Indirect discrimination
is defined to occur when the discriminator "imposes, or proposes to
impose, a condition, requirement or practice that has or is likely to
have, the effect of disadvantaging persons of the same sex as the aggrieved
person"
,10 and the condition, requirement or practice is
not reasonable.

Similar provisions
apply in relation to marital status, pregnancy, potential pregnancy and
dismissal on the ground of family responsibilities.

"A discriminatory
act under an award or agreement"
means more than that the language is
discriminatory - that it includes direct sex specific provisions or gender
exclusive language. However, there is a difficulty in identifying all forms
of discrimination in awards and agreements, particularly indirect discrimination.

Indirect discrimination
may not be identified from simply reviewing the award or agreement.

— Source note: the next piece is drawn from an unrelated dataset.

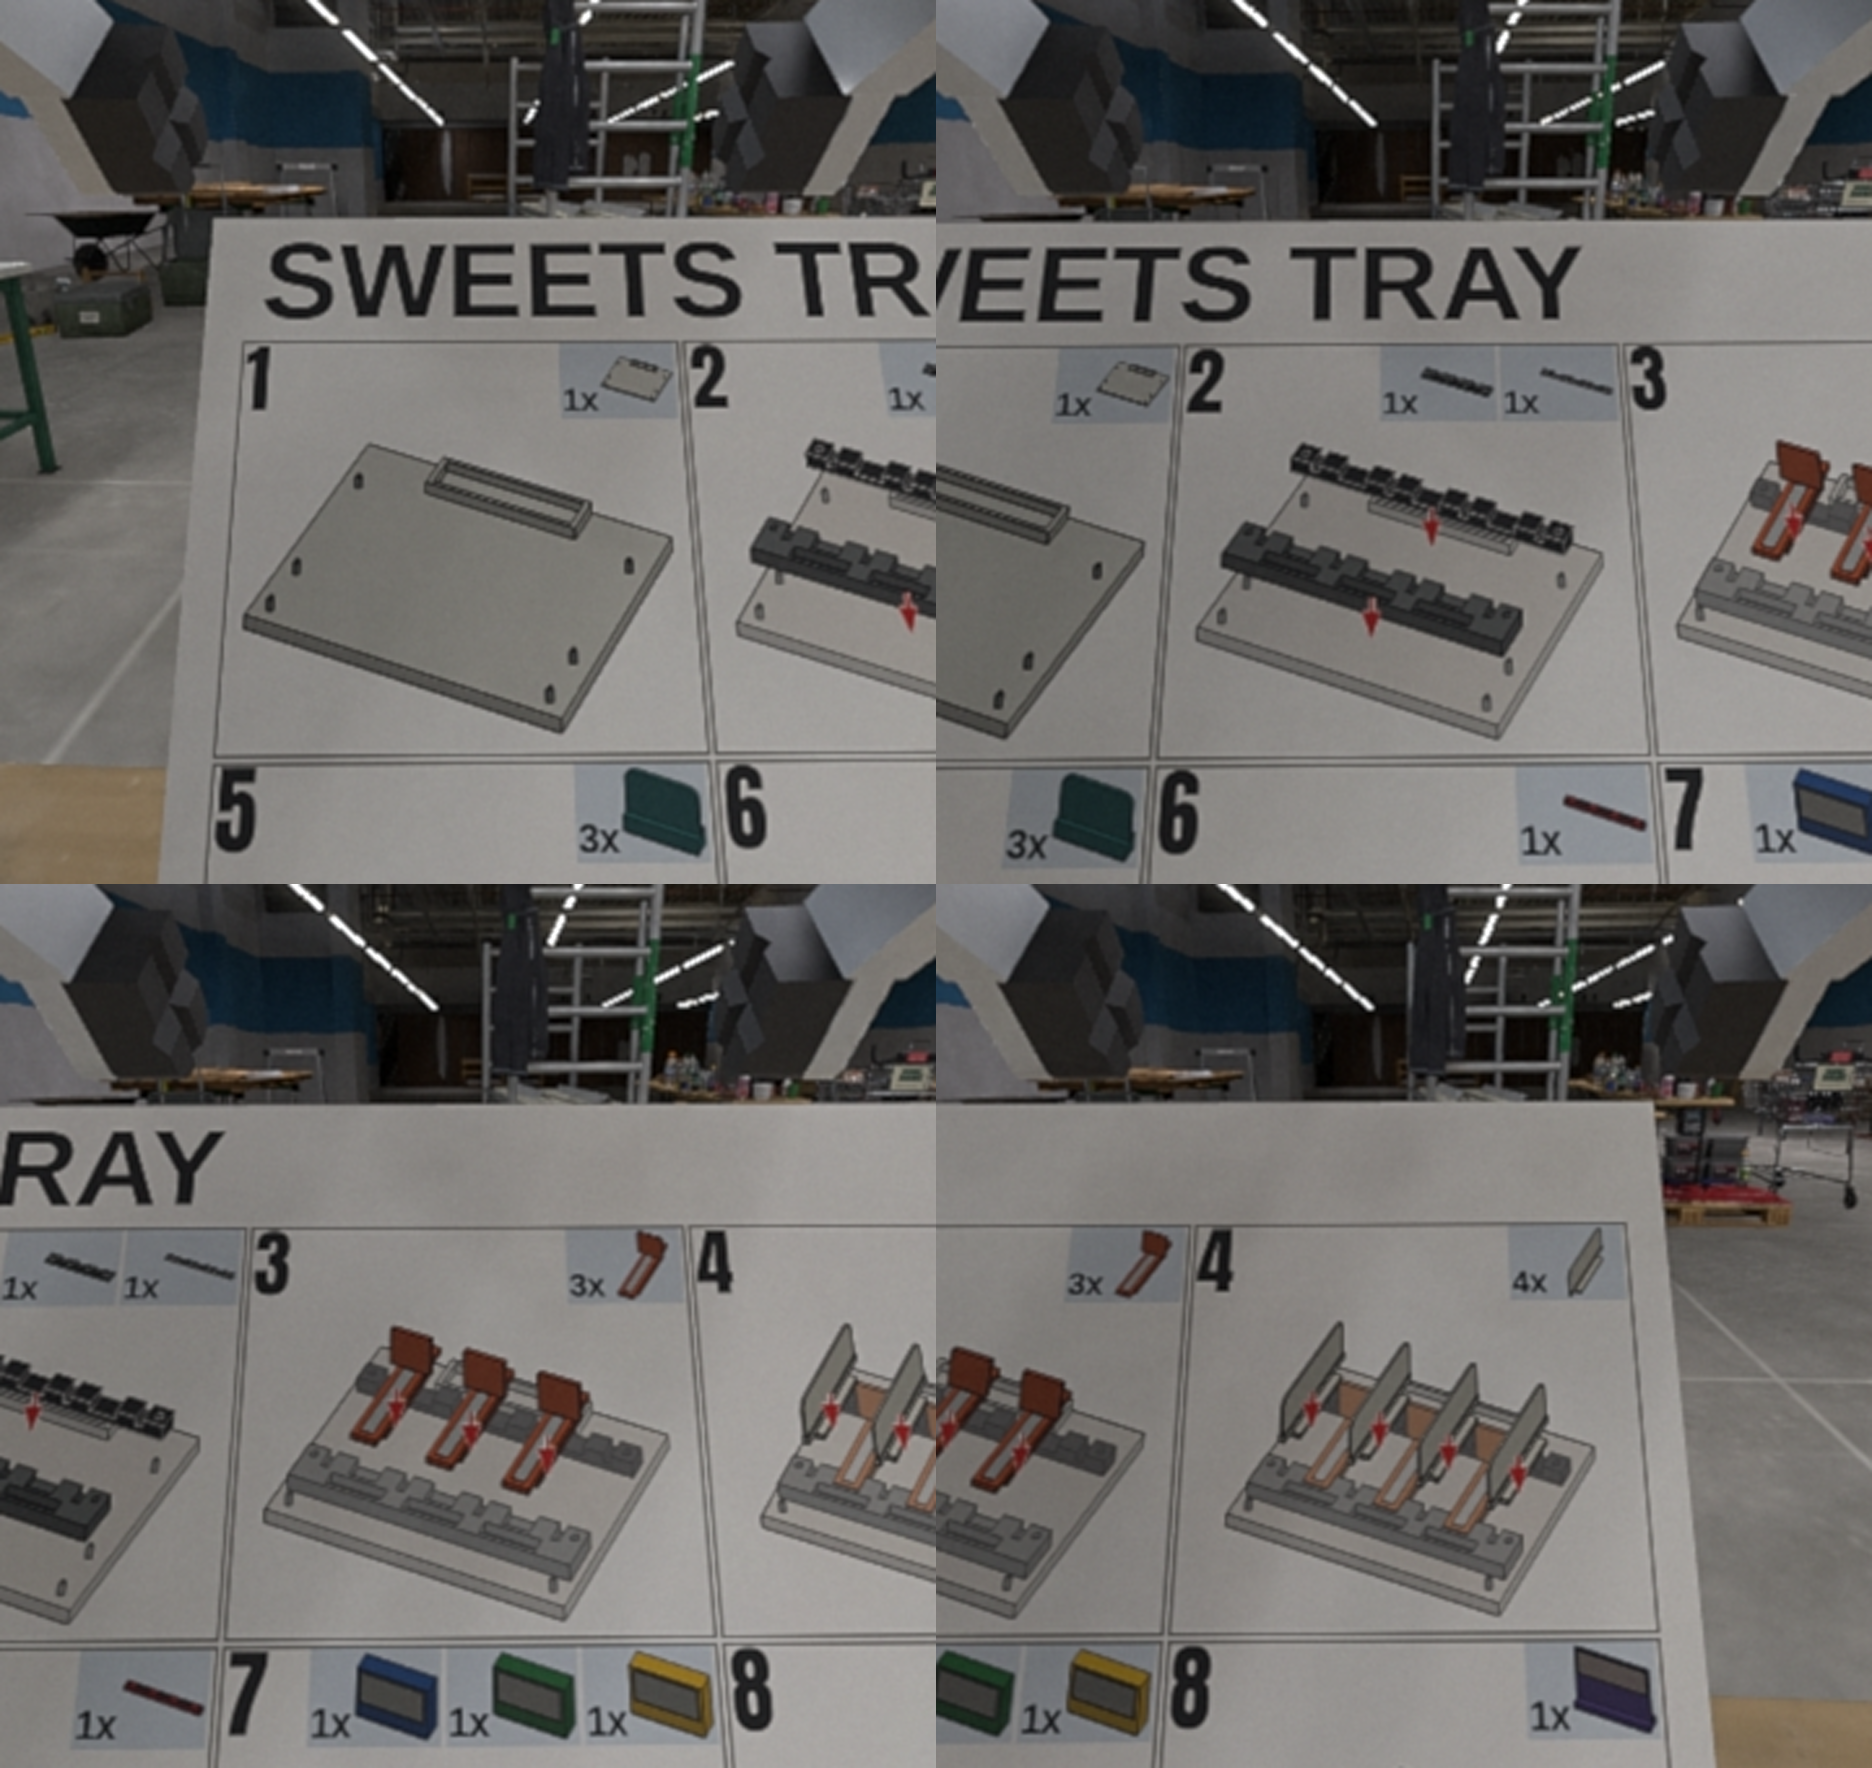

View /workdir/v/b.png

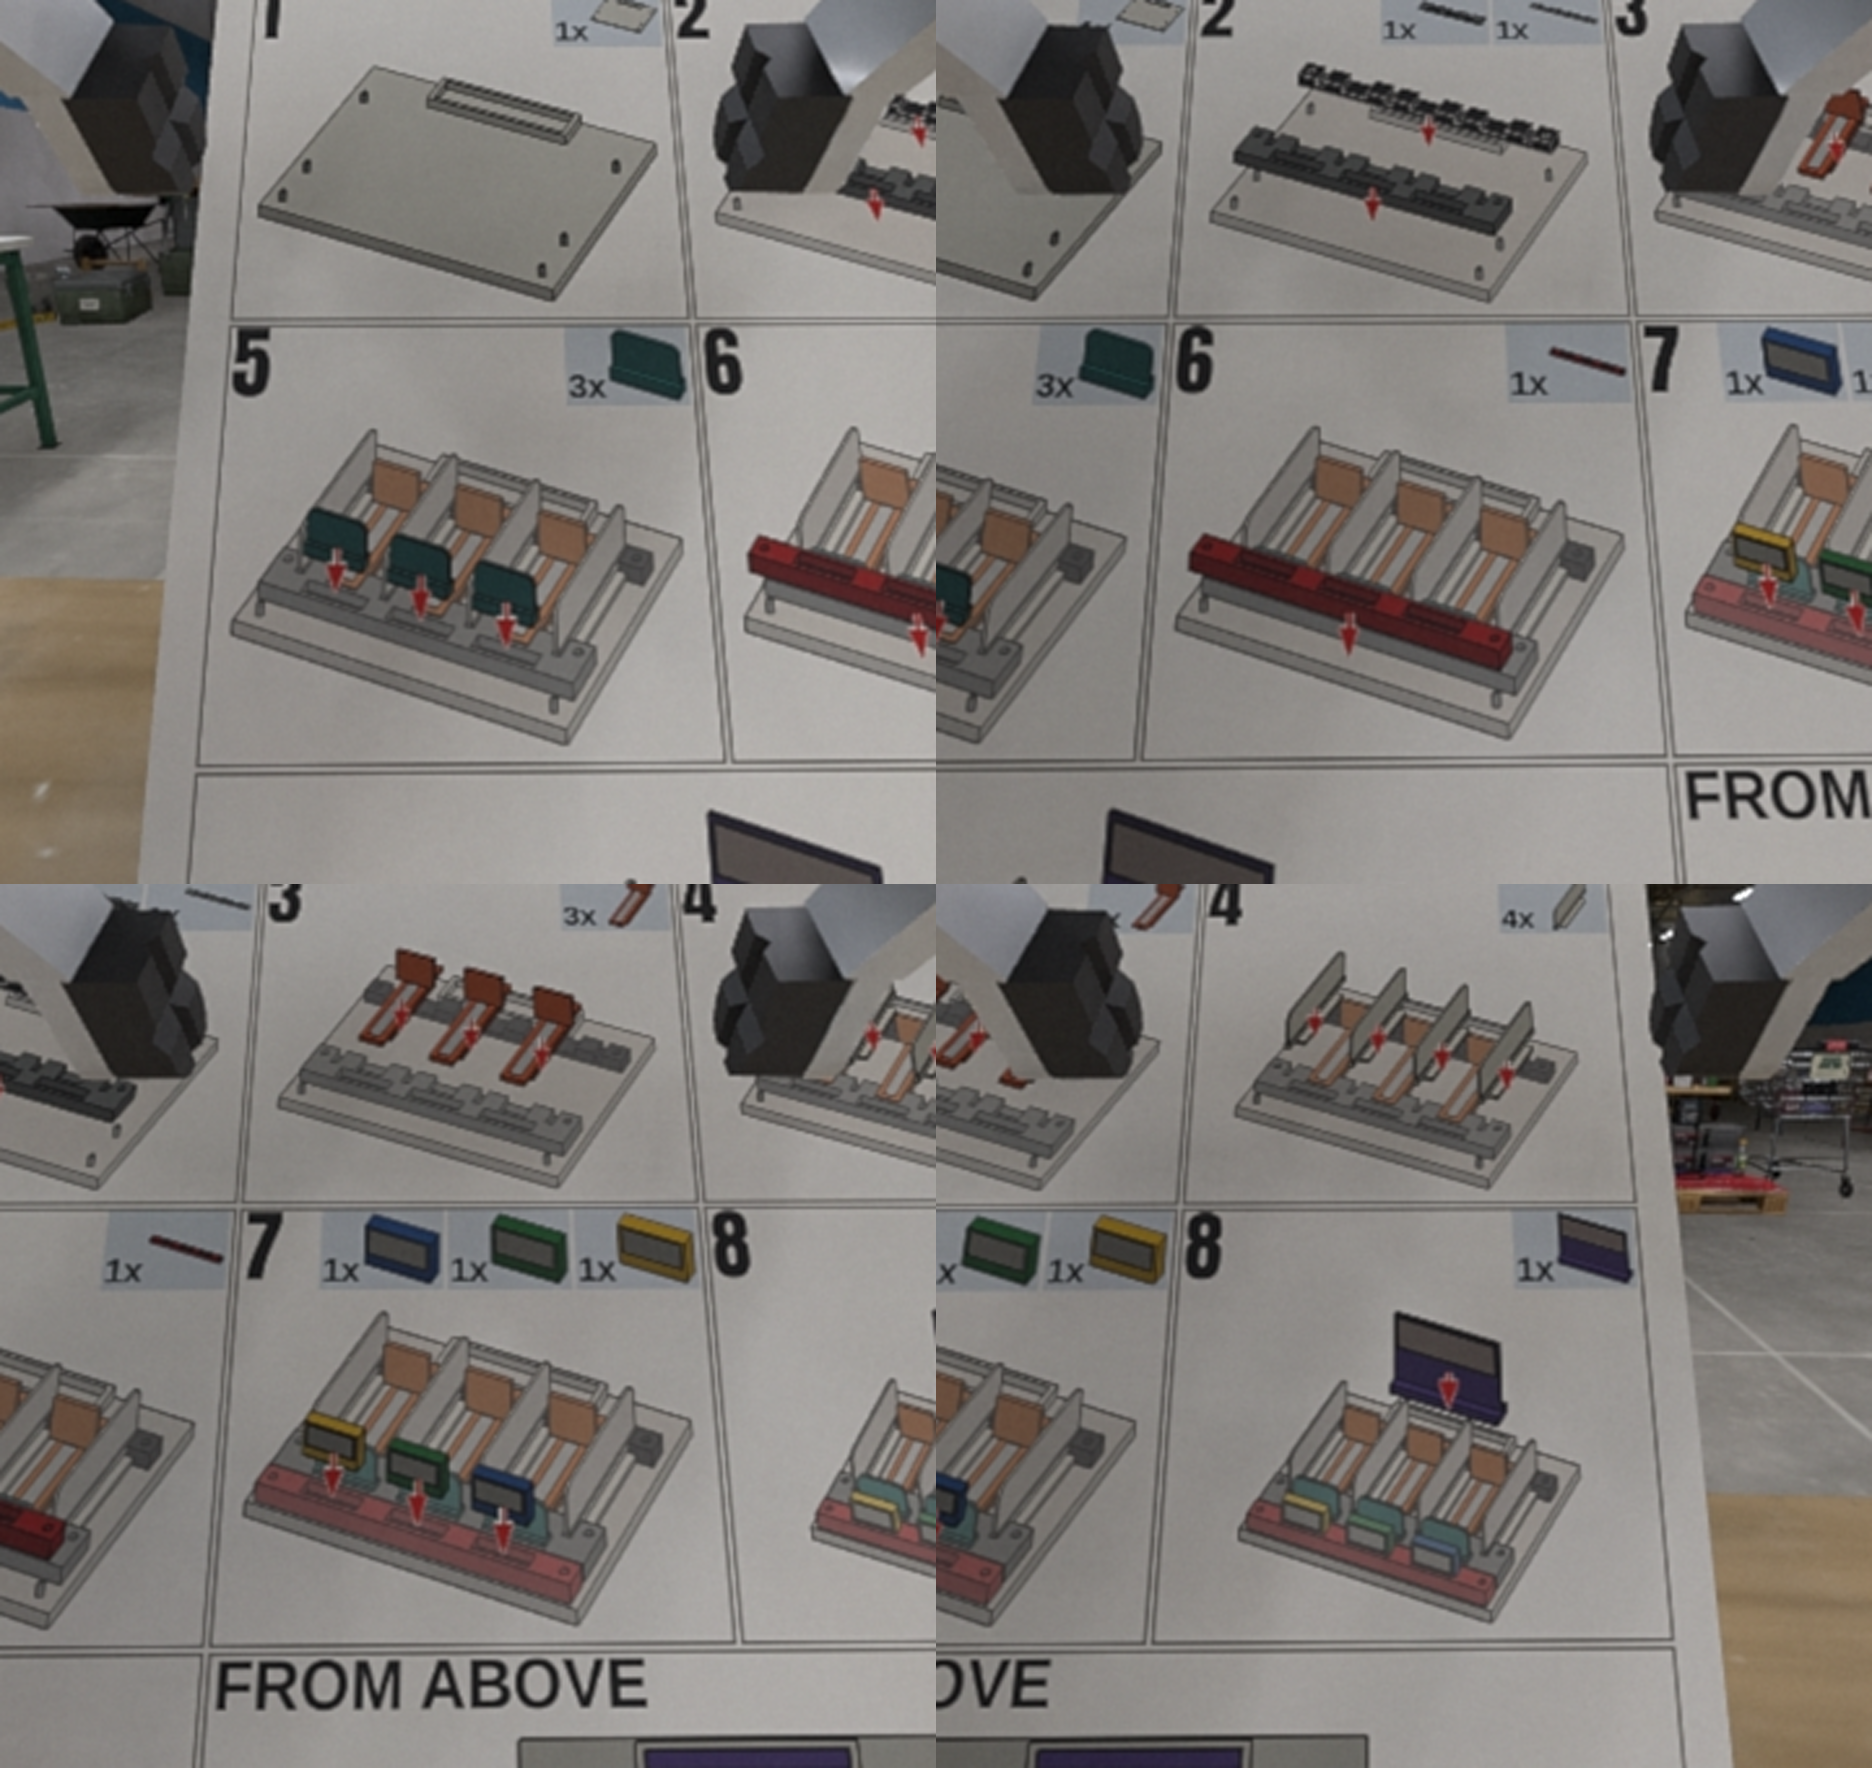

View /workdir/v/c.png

It
may be that a provision in an award or agreement is likely to have a discriminatory
effect although it is not defined as applying to one sex or the other.
For example, provisions for differential treatment of casuals and part
time workers are likely to have a greater effect on women than on men
because women make up a greater proportion of the part time and casual
workforce.11

Similarly, seniority
provisions, some shiftwork or spread of hours requirements and some performance
pay criteria could constitute indirect discrimination on the basis of
sex.

These are powerful
provisions. However, there have been no referrals to the AIRC to date.
The provisions have never been used.

Why not?

Certainly of the
few complaints received alleging discriminatory provisions in awards or
agreements, neither I nor my predecessors have yet been satisfied that
the discrimination was made out or that any discrimination could be attributed
to a provision of an award or agreement.

A great deal of the
discrimination relates not so much to discrimination that flows from the
provisions of awards and agreements. It more often arises from individual
discriminatory acts, or from systemic and institutional discrimination.
A great deal of discrimination occurs because awards are silent on issues
of importance, not because they offend in their terms.

There are those who
argue that awards and agreements fail to provide appropriate protection
against systemic and institutional discrimination, and there are those
who argue that the provision of such protection is not the role of the
award or agreement.

Despite this, I am
prepared to say that much discrimination has been removed from awards
following the 1995 Review of Awards under section 150A of the then Industrial
Relations Act.

Part of the objective
of the Review was to remove discriminatory provisions from awards.

The Human Rights
and Equal Opportunity Commission participated in that Review and was a
member of the tripartite working group that considered discrimination.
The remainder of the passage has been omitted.